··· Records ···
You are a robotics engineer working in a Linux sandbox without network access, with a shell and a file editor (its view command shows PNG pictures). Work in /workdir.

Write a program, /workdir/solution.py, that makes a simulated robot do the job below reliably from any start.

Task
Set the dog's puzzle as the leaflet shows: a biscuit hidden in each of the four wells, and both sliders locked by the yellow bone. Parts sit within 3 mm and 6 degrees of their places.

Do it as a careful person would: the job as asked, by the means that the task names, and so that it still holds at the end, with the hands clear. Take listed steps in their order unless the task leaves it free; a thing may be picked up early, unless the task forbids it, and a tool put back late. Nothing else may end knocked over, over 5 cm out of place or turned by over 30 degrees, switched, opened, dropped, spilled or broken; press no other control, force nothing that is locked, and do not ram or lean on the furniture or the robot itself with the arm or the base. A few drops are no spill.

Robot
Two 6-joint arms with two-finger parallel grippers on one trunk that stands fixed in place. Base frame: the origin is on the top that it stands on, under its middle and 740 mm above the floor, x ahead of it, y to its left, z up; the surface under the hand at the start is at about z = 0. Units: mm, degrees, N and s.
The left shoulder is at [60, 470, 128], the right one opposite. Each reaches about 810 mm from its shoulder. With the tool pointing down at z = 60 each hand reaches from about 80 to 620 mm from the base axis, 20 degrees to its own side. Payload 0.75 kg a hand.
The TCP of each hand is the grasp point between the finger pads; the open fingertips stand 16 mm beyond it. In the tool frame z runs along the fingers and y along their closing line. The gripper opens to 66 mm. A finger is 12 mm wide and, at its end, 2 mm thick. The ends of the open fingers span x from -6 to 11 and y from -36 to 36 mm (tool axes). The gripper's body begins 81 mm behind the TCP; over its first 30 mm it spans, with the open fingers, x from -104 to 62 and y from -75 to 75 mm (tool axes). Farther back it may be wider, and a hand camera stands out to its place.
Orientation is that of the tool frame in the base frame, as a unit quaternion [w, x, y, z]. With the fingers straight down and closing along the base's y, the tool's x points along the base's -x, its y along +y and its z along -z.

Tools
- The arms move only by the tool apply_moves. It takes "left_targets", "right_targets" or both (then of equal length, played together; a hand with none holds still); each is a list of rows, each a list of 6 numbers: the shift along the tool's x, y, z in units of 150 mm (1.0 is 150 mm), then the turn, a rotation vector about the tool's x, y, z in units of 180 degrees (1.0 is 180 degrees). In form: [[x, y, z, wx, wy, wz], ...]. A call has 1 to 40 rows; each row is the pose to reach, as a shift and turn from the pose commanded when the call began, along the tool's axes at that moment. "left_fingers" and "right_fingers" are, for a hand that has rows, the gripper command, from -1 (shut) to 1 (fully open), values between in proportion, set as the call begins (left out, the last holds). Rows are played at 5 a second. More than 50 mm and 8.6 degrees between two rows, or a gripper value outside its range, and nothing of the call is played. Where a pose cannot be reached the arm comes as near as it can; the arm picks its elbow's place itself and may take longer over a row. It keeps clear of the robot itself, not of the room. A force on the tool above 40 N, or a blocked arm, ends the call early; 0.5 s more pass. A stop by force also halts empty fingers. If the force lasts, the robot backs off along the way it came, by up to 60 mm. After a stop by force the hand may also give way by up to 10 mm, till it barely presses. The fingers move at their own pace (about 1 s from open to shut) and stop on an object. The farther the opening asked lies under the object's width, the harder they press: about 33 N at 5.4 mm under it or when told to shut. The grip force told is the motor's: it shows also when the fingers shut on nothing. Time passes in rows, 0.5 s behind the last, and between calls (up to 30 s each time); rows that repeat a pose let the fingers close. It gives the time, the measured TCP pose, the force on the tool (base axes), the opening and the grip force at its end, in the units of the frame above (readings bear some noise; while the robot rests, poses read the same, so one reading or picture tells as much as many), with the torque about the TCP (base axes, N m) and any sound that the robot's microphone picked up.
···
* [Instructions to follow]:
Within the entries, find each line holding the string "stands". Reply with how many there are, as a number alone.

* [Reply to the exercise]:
2